Les pratiques design – disons les designs (design graphique, scénique, management, d’objets, etc.) – permettraient de mieux prendre en compte les problèmes rencontrés, les attentes, dont celle de l’usager, son besoin social d’engagement, en lui proposant, à des degrés divers, d’être acteurs des projets (Berrebi-Hoffman, Bureau & Lallement, 2018 ; Özdirlik & Pallez 2017). Partant d’une prise en compte des dimensions sociale et anthropologique, les projets développés dans le cadre de ce type de démarche seraient en mesure de « mieux » configurer notre environnement, la vie privée, professionnelle et publique et, à ce titre, les sociétés modernes dans leur ensemble. Porteurs de ces dimensions à la fois collaborative et utopique, ils seraient davantage porteurs d’innovations, assurant notamment des fonctions de communication (Darras, Vial, 2017 ; Bonnet, Mitropoulou, Wilhelm, 2019).
Alors que le design n’est plus cantonné à la conception de produits industriels, la part croissante du secteur tertiaire dans les économies occidentales peut représenter un élément de contexte favorable à sa pratique en organisation. Dans ce contexte, l’intérêt pour le design peut être lié à sa capacité́ à expliciter les projets, à faire coopérer différents types d’usagers, autour de la conception d’objets, de technologies, de services devenus des médiateurs voire des acteurs partenaires de nouvelles expériences à forte valeur ajoutée émotionnelle (Martin- Juchat, 2017). Il est aussi lié à une recherche de désirabilité voire à celle d’un « ré-enchantement » de la communication (Stiegler, 2014/2008).

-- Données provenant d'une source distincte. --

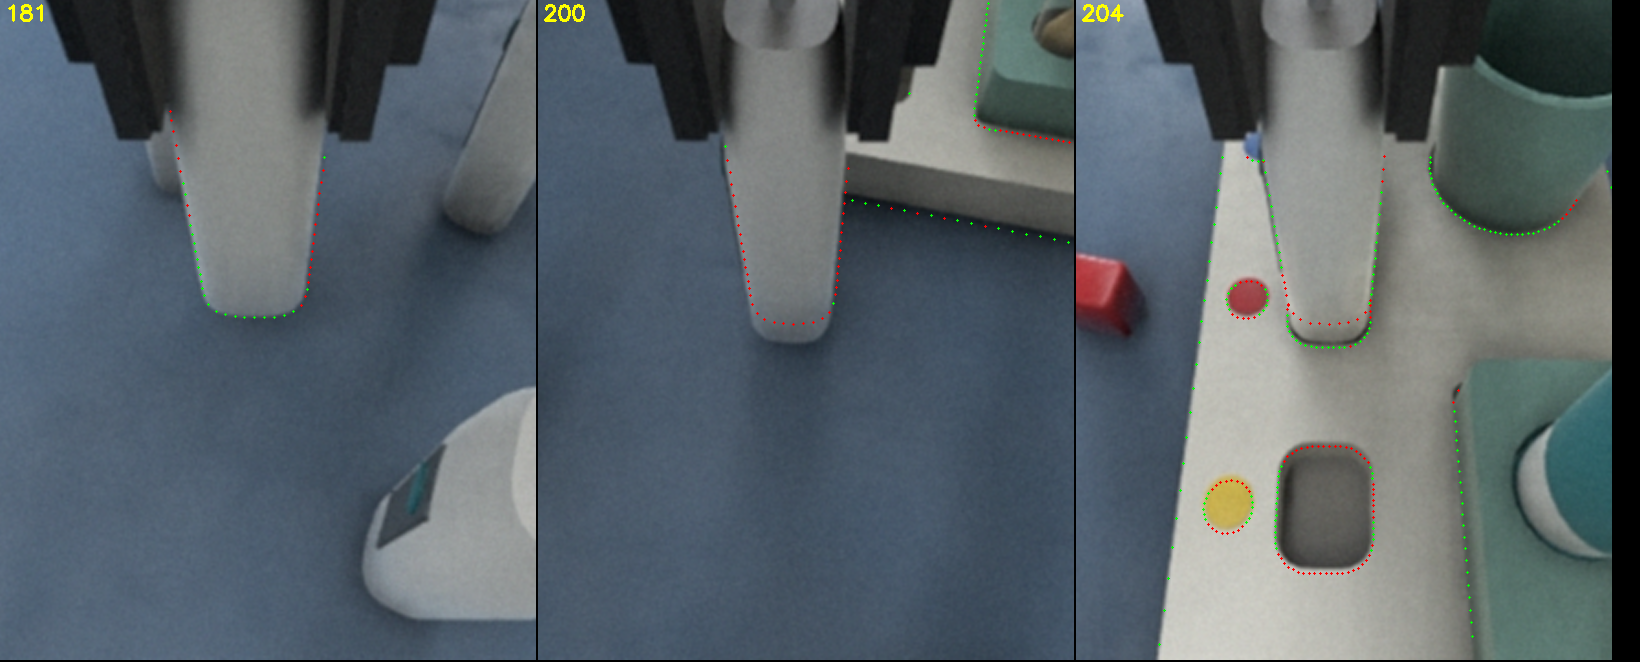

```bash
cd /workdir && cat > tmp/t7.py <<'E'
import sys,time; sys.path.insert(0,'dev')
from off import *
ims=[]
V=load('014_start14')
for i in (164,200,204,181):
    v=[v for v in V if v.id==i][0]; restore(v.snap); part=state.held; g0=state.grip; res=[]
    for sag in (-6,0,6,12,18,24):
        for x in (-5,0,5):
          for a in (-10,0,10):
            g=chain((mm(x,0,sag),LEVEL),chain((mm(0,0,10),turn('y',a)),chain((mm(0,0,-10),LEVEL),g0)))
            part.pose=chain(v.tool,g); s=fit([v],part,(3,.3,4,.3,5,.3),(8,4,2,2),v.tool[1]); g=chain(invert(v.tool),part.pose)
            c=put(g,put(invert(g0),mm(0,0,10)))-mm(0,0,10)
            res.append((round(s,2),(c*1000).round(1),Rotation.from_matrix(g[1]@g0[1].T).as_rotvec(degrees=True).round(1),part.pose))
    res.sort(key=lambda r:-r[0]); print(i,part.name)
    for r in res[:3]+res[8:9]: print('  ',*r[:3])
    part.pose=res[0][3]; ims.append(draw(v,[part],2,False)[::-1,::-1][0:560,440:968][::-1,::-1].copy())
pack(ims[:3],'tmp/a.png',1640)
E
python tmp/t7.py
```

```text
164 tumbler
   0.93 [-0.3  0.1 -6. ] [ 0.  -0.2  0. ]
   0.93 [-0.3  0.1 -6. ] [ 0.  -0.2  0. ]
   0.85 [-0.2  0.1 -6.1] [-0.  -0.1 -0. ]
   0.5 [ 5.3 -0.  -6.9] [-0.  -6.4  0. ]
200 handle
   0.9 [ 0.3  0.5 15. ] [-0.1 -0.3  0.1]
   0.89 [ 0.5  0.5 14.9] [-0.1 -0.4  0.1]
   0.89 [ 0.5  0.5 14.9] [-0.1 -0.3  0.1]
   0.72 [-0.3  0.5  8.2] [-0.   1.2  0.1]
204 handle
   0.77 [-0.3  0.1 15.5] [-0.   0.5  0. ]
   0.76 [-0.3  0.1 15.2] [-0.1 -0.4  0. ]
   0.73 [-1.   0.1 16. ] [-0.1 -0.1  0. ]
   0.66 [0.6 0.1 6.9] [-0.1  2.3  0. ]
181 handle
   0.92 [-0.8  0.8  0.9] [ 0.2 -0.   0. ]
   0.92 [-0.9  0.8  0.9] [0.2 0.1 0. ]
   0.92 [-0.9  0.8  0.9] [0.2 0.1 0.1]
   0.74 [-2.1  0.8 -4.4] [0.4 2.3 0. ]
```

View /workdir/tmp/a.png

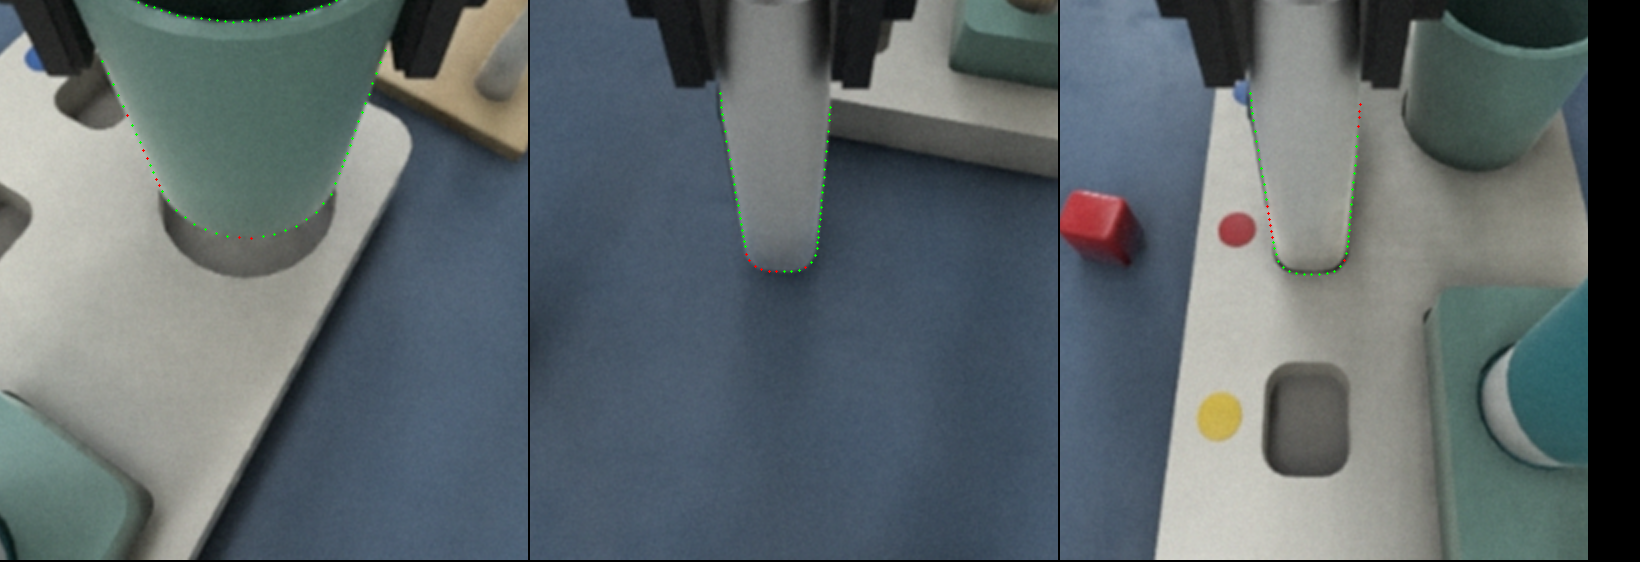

Dans cette perspective, l’intégration des pratiques de design dans les contextes industrialisés (Miège, 2017), afin de s’adapter aux particularités anthropologiques et socio- psychologiques des usagers, semble devoir être analysée aux regards des pratiques et des modèles développés en communication depuis plus de 20 ans. Ce virage vers des pratiques qui seraient centrées sur les usagers, poussant les acteurs à considérer ces derniers dans leur complexité́, incluant différents niveaux d’intégration, d’assignation et de normalisation n’a-t-il pas été revendiqué par des approches centrées usagers dès les années 80 (Barcenilla, Bastien, 2009 ; Paquienséguy, 2019) ? Ce potentiel du ou des designs à aborder conjointement les dimensions ontologique, pragmatique et prescriptive des processus de conception est particulièrement mobilisé dans le cadre de projets comme ceux visant la diffusion de nouvelles technologies.
L’analyse des manières sensibles, tacites, corporelles de construire des relations avec les usagers dans les pratiques de conception, parfois via de nouvelles matérialités techniques, représente une contribution nécessaire à la compréhension des économies contemporaines ainsi qu’à l’évolution des modèles de relations aux publics (Polanyi, 2009). Avons-nous les modèles théoriques pour penser ces évolutions ? Comment ces dernières s’inscrivent-elles, dans des perspectives théoriques fondatrices : théories critiques, modèles de relations publiques, approches communicationnelles des organisations, anthropologie par la communication affective, approches constitutives des organisations ?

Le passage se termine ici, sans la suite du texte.